I don’t think we will ever embrace suffering and death, unless it comes with great relief – and why should we? The pain that the elderly – and anyone who is ever sick with a debilitating illness – go through can be utterly horrendous. But do I think that natural remedies can make things a whole lot easier? Absolutely. And I hope everyone who reads this buys all the elderly people they know a small bottle of Arnica 30 to keep in an accessible place, and to take one dose in an emergency if they observe the first signs of a stroke, while they wait for an ambulance. It can be a lifesaver and we need to raise awareness.

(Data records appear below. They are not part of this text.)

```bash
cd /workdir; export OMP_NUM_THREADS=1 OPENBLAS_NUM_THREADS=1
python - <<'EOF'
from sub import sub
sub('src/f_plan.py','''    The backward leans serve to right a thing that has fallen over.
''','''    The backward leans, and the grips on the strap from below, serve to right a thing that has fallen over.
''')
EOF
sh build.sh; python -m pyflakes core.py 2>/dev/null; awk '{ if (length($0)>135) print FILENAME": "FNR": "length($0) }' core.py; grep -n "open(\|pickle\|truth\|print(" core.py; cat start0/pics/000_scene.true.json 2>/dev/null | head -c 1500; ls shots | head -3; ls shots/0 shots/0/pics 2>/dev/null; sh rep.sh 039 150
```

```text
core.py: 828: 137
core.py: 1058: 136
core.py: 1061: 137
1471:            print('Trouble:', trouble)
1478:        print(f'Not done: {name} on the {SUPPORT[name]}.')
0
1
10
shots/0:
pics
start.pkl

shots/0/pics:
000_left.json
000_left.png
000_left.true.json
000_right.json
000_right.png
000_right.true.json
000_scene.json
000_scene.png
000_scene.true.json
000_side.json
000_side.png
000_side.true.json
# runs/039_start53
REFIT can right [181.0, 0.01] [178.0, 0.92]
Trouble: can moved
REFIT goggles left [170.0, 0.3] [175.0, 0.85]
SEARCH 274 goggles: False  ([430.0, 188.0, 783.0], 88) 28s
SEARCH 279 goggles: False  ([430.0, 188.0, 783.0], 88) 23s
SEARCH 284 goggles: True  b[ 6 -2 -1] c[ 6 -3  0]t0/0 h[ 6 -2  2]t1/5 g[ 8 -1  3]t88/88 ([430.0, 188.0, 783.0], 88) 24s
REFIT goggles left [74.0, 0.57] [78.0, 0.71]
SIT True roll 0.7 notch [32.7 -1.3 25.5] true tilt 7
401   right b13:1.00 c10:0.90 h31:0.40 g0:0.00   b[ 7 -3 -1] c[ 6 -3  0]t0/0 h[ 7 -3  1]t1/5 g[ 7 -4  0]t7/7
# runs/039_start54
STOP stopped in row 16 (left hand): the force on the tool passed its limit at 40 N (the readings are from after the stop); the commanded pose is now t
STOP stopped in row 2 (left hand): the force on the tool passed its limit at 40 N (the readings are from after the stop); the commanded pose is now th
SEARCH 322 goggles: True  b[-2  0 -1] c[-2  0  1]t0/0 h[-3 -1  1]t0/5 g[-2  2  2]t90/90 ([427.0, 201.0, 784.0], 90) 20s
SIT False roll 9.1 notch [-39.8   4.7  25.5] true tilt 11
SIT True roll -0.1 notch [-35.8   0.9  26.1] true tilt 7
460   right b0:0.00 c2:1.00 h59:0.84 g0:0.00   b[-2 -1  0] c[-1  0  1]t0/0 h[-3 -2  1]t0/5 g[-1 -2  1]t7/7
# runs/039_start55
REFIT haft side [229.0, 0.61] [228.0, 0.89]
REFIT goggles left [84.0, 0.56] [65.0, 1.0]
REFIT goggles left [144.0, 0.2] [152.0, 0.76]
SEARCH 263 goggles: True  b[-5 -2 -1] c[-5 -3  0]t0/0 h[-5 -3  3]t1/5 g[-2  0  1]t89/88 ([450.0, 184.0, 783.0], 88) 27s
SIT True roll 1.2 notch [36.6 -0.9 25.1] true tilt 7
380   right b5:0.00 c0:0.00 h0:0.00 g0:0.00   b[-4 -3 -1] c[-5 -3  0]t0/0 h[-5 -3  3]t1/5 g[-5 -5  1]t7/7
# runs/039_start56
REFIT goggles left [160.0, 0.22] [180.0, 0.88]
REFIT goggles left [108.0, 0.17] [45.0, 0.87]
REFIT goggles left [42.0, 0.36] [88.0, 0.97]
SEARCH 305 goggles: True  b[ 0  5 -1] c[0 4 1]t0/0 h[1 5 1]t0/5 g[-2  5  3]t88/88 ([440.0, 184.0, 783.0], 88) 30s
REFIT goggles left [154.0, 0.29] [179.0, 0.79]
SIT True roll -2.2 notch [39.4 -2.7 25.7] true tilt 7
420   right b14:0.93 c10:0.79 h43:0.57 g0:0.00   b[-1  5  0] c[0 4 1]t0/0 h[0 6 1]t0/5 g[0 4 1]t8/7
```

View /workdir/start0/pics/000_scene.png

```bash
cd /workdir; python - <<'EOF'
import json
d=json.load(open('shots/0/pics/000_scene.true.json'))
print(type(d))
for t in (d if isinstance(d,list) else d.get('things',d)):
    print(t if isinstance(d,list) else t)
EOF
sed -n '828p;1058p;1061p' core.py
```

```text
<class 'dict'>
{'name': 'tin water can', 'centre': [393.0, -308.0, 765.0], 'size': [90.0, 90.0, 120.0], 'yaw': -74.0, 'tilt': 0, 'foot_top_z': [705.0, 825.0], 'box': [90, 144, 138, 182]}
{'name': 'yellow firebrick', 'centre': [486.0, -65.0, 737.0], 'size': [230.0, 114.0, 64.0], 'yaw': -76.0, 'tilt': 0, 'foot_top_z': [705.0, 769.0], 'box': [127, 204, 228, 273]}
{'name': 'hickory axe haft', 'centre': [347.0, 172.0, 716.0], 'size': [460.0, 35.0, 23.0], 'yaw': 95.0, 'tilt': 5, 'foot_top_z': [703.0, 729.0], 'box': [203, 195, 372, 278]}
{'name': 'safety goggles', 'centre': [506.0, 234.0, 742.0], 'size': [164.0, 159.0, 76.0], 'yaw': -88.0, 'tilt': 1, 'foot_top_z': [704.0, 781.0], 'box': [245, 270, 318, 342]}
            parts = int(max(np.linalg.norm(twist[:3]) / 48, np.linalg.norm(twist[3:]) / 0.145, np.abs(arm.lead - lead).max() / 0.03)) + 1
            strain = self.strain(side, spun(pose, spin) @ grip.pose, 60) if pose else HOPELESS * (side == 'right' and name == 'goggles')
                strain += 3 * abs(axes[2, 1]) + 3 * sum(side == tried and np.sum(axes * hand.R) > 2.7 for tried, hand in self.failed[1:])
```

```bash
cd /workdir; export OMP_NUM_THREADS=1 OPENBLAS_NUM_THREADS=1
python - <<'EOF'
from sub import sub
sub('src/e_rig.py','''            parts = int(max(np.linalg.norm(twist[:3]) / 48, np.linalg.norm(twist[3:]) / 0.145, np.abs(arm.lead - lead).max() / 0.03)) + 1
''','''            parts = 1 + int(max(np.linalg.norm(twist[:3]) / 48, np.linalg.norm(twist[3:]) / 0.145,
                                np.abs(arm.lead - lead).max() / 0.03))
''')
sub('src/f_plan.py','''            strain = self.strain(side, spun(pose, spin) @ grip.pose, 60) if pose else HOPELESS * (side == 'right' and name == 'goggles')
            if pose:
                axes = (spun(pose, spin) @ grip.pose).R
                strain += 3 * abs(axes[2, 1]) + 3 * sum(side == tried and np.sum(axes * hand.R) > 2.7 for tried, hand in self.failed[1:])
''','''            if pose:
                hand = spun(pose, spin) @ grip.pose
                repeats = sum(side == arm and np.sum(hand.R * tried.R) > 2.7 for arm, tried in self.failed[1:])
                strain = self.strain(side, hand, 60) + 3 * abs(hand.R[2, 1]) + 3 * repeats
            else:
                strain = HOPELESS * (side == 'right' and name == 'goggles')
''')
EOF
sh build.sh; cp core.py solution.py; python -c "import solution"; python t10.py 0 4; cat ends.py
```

NS: I agree that natural remedies can ease such sufferings (and it’s fantastic what Arnica seems to have done in your father’s case). I would add that I know from experiences within my own family that conventional medicine can sometimes add to the sufferings of the elderly rather than alleviate them – one of the reasons I was drawn to natural medicine in the first place. But having said that, painkilling drugs can play a vital part in easing suffering towards the end of life.
Death is inescapably part of life – for all living things. It is as natural and as vital a part of existence as birth. Suffering may be hard to embrace. Death? Surely, we have to try to embrace it? Along with Arnica and natural medicines in our old age, I would recommend reading the “Meditations” of Marcus Aurelius, “The Essays” by Michel de Montaigne, and the teachings of Jiddhu Krishnamurti. All of these offer tremendous (and positive) insights into death – and may help remove the fear of it.
RJR: I totally agree. What do our readers feel about what we have written?